Namun berkali-kali pula mereka menegaskan jika hubungan di antara keduanya hanyalah sebatas teman saja. Hal itu pun seolah menjadi doa, karena sesaat menjelang syuting terakhir film itu keduanya memutuskan untuk berpisah.

"Mereka sangat dekat saat menjalani syuting bersama. Mereka sangat cocok dan tentunya keduanya adalah sosok bintang Hollywood yang rupawan jadi mereka pas sekali," ungkap seorang publisher film pada The Sun.

"Namun kini mereka memutuskan untuk kembali menjadi teman saja," tambahnya.

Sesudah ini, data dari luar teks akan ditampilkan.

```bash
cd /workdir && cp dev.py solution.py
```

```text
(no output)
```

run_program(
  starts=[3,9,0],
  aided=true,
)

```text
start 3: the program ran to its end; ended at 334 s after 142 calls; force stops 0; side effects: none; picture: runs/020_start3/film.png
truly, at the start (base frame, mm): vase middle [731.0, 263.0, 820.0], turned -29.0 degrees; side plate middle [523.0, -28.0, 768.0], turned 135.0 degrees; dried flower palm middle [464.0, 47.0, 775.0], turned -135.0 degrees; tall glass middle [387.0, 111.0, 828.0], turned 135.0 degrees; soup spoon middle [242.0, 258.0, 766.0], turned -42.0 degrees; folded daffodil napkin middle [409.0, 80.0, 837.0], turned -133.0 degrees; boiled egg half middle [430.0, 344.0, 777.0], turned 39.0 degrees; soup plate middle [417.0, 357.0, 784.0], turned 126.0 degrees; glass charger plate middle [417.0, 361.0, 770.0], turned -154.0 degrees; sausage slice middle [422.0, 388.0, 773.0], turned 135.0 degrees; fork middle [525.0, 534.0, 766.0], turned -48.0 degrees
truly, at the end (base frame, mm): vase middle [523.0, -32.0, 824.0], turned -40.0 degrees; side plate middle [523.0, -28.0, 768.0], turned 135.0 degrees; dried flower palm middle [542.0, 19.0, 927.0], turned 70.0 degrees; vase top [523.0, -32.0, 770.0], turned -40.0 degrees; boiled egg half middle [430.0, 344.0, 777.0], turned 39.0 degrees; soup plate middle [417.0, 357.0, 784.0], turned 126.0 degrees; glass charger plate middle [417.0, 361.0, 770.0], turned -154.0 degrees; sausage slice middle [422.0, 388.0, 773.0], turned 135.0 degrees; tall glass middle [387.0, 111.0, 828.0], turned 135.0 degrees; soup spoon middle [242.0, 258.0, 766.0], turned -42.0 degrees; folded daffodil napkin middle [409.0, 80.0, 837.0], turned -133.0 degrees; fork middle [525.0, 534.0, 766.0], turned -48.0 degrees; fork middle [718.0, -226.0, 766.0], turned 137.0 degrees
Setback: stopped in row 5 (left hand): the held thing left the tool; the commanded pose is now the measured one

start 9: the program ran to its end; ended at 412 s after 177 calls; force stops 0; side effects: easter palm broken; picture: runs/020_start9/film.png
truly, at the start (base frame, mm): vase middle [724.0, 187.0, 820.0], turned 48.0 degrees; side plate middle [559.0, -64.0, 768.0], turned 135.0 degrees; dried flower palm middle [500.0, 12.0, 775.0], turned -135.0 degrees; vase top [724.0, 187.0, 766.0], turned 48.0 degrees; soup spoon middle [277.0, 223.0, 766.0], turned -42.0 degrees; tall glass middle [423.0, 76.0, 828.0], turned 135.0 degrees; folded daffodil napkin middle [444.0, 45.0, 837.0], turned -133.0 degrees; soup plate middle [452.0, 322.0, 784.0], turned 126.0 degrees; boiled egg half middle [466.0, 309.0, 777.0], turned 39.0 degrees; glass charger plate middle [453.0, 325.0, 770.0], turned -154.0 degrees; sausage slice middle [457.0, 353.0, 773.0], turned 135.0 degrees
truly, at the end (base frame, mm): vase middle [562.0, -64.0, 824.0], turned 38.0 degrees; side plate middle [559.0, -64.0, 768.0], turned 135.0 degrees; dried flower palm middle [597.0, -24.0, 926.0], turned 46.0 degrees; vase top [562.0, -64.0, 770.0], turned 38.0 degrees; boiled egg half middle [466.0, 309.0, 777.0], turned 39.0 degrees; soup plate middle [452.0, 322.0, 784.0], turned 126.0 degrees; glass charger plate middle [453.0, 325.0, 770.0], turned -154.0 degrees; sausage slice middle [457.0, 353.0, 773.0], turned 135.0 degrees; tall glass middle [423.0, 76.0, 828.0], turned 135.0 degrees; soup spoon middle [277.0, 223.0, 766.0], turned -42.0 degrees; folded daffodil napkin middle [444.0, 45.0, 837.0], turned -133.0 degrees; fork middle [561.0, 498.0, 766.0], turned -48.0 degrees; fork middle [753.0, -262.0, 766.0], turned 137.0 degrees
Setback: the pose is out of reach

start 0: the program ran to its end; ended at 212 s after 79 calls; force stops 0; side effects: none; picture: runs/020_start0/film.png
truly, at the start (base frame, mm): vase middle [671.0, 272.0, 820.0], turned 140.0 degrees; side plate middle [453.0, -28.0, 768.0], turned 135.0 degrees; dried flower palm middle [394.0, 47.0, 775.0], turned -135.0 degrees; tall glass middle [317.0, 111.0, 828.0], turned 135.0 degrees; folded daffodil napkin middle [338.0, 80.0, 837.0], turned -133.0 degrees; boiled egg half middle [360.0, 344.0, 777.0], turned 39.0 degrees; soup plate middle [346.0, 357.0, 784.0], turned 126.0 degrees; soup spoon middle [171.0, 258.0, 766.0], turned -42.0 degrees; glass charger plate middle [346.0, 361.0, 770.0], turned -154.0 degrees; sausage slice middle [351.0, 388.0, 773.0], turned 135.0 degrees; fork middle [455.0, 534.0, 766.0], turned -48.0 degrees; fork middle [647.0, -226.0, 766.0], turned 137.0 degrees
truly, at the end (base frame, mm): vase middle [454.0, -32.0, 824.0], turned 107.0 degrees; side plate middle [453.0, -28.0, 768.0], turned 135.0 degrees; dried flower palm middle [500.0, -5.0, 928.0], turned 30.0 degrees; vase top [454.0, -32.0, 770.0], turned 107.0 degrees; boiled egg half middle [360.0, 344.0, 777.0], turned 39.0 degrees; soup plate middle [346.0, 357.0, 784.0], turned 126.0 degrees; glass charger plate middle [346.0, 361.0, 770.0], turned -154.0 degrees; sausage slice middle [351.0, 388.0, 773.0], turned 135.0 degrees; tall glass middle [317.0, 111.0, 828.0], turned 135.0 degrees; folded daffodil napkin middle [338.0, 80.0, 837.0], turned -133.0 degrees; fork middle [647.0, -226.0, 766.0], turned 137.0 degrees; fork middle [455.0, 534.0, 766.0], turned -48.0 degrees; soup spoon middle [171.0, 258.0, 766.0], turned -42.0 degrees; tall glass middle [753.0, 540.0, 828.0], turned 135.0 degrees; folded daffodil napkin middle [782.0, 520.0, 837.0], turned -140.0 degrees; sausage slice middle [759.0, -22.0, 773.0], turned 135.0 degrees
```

LONDON, ENGLAND - AUGUST 05:  Hayley Atwell attends the European Premiere of 'Christopher Robin' at BFI Southbank on August 5, 2018 in London, England.  (Photo by Tristan Fewings/Getty Images)Kisah Cinta Tom Cruise dan Hayley Atwell, Bersemi dan Berakhir di Mission Impossible Foto: Getty Images

Semenjak pisah dengan Katie Holmes pada 2012 lalu, Tom Cruise jarang sekali digosipkan dekat atau pacaran dengan selebriti lainnya. Bersama Hayley Atwell pun menjadi kisah cintanya yang paling lama setelah perceraian itu.

Hingga saat ini Tom Cruise sudah tiga kali menikah yakni bersama Mimi Rogers selama tiga tahun hingga 1990, lalu Nicole Kidman selama sepuluh tahun hingga 2001 dan terakhir Katie Holmes selama enam tahun serta memiliki anak yakni Shuri.

Sebelumnya dilaporkan jika rumah produksi film Mission Impossible 7 yakni Paramount, telah menggugat perusahaan asuransinya pada Senin (30/8) waktu setempat karena menolak untuk menutupi sebagian besar kerugian yang diterima Paramount akibat adanya penutupan/lockdown saat pandemi pada produksi film tersebut.

Melansir dari Variety, Selasa (31/8/2021), berdasarkan isi dari gugatan itu, Paramount menuntut perusahaan asuransi studio Chubb karena mereka hanya akan membayar US$ 1 juta atau setara dengan Rp 14,4 miliar (dengan kurs Rp 14.400/dolar AS) untuk mengganti kerugian COVID-19.

kerugian yang diterima oleh Paramount ini diakibatkan oleh tertundanya proses produksi sebanyak tujuh kali antara Februari 2020 dan Juni 2021, di mana setidaknya enam di antaranya adalah akibat dari pandemi.

Oleh karena itu Paramount berpendapat bahwa penutupan terkait pandemi seharusnya memicu ketentuan kebijakan dari asuransi tersebut, karena penutupan dimaksudkan untuk melindungi para pemain agar tidak sakit.